Visita la scheda completa e tutti gli altri testi di Luciano Rosario Capaldo

  • domenica alle ore 13:06
    Una poesia d'amore

    Una poesia d’amore

    ...è un cielo verticale,

    salgono,

    si radunano e si scontrano

    i miei nembi pensierosi,

    al dolore lacerante rivolti

    d’una terra sofferente,

    sodomizzata come una

    sgarbata prostituta.

    Paga l’unica colpa

    di subire il protettore sbagliato,

    l’uomo!

    Feriamo, invece, tutti noi!

    Nell’essere visionari,

    nella preghiera, non ci accorgiamo

    che stiamo uccidendo proprio quel Dio,

    venerato ed invisibile, e che a noi si manifesta

    tramite sua pelle...Terra!

    Una poesia d’amore

    Luciano Capaldo

  • 13 ottobre alle ore 19:14
    Tramonto

    La tua mancanza…
    il mio urlo sigillato nella bottiglia
    affidata alle onde,
    nella fissità del tempo,
    prima d’incontrare una riva di sabbia
    nell’evanescenza di un tramonto… il mio!
     

  • 10 ottobre alle ore 13:23
    Autunno

    S’accorcia la vita,

    ormai ristretta è

    ...l’estensione della luce.

    Le dita delle mani infreddolite

    le tende svelano un grigio e coprono

    finestre chiuse al silenzio bentornato,

    alla calda solitudine, mentre si annusa

    l’umidità e mi concentro su di te.

    Nei boschi, fra gli alberi ingialliti

    filtrano generosi... raggi di sole, e

    illuminano geometriche e setose strade

    dai ragni intesse.

    Si calpestano verdi ricci e castagne sparse,

    qua e là.

    La larga felpa grigia accoglie nel suo

    tepore il tuo bel corpo ancora un po’ ambrato,

    testimonianza di una calda estate

    trascorsa al mare...insieme.

    Autunno, ora, tempo di ceppi scoppiettanti

    e di amori che nascono fra profumi avviluppanti.

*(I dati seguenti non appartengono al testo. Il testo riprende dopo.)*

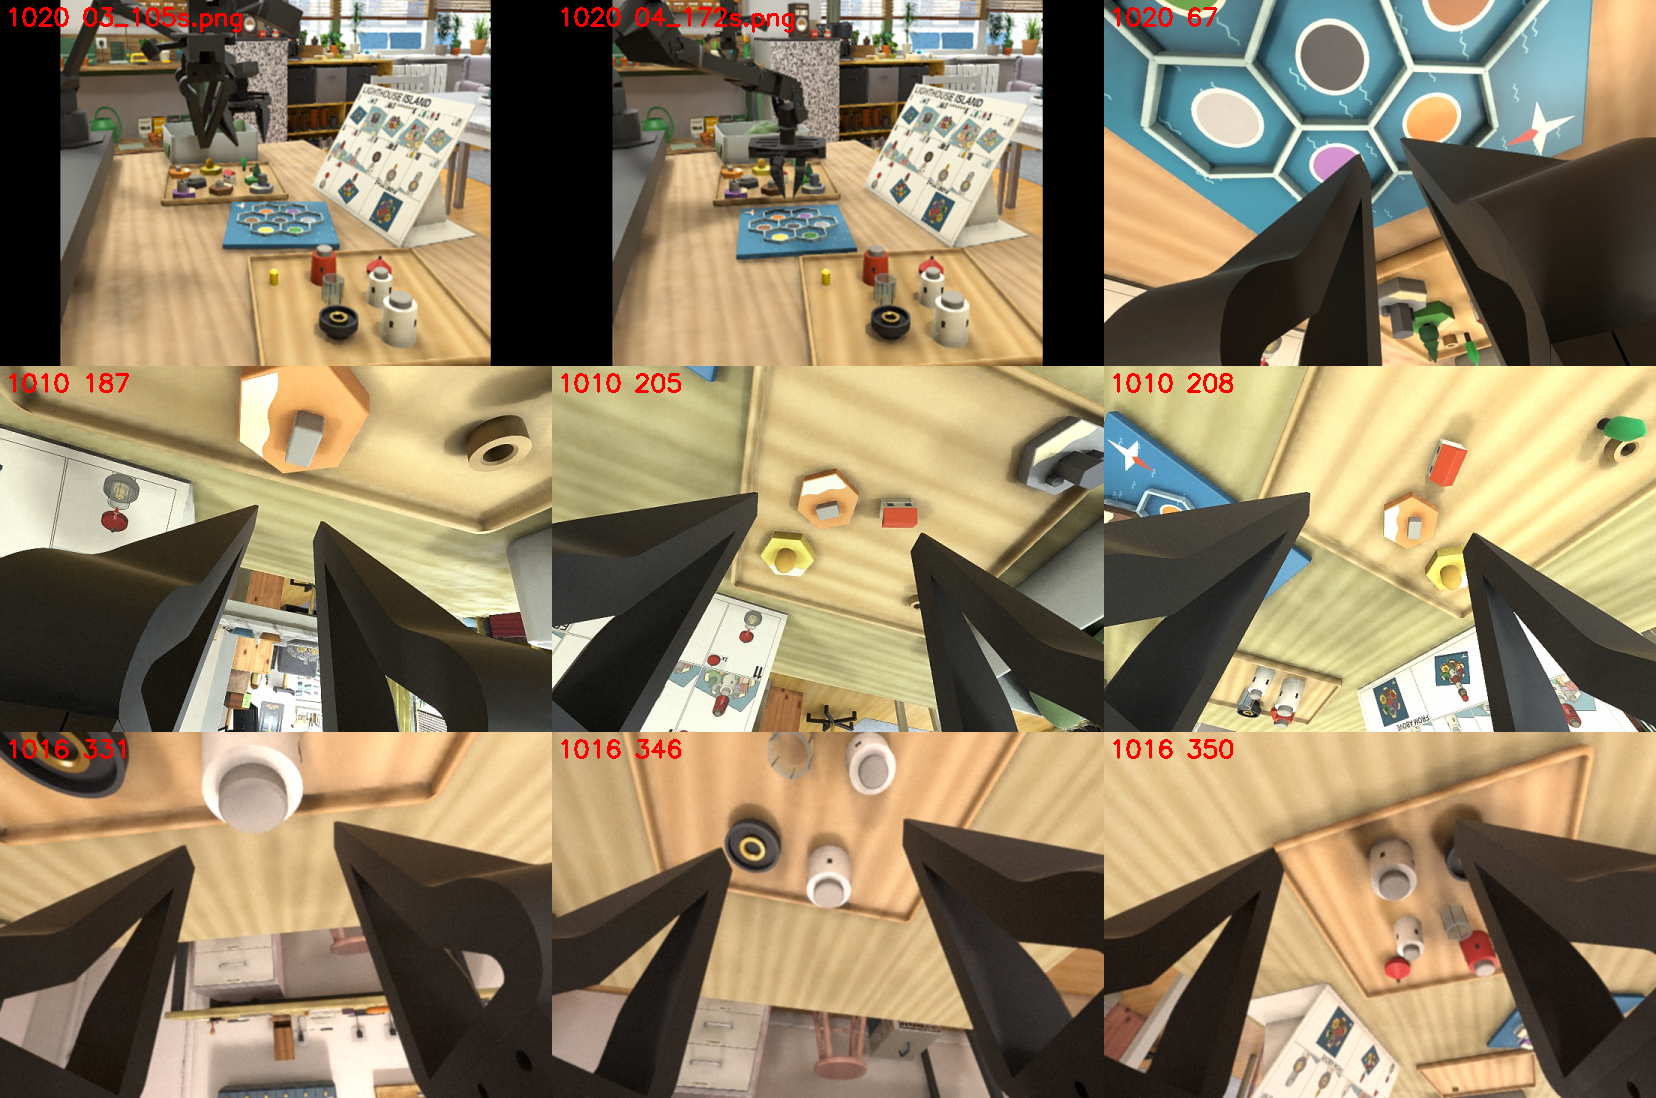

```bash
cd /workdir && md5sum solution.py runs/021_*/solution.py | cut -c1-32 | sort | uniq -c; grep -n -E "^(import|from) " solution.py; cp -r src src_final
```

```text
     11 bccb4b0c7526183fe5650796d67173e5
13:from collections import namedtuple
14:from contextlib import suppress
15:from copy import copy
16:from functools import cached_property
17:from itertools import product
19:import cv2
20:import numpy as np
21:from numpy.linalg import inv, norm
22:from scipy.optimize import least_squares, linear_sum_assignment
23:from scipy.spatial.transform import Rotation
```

    Il nostro amore, invece, è e resterà

    confermato.

    Luciano Capaldo

     

  • 06 ottobre alle ore 19:03
    Da un canto a cappella

    ...un canto a cappella

    da un coro di ragazzi, improvvisato,

    in uno spazio limitato,

    sorrisi che ancor più addolciscono le note,

    dolci ed eleganti, i movimenti dei loro corpi

    ad accordare ed esaltare, non senza brividi,

    la semplice bellezza del respiro...quotidiano

    ...gratitudine, allora, dall’alba al crepuscolo che

    conduce variegatamente al tramonto e poi

    alla notte dove, chi ama, in genere, cerca le stelle

    oltrepassando il buio.

    Così, nel perché dell’esistenza

    ho imparato ad amare, anche il buio,

    che, di proposito, ci mostra le stelle.

    Luce donano al cuore e cammino

    alle nostre gambe...sempre.

    Da un canto a cappella.

    Luciano Capaldo

     

  • 30 settembre alle ore 12:37
    Enzo ( mio fratello )

    ...non il sangue fa la famiglia,

    senza l’odore delle persone,

    senza il rumore dei loro passi,

    nella vitale assenza, non avverti quel legame.

    E’ un’antica vecchia storia, questa,

    ma è il cuore che ha memoria

    e conserva e s’inventa odori e passi

    anche quando ti lasciano solo come un sasso.

    Esco di casa ogni dì, nella speranza

    sempre d’incontrarti, lungo il Viale,

    con quel tuo scomposto incedere, malconcio,

    e invano guardo, cerco

    ciò che non esiste e mai più esisterà.

    Credevo, e bene ho fatto,

    che il non cercarti, ormai spirato,

    il non accompagnarti innanzi a Dio,

    bastare mi potesse

    a creare l’effimera illusione che tutto

    fosse frutto...d’una cieca mente

    o del mio cuore, ormai troppo tenero.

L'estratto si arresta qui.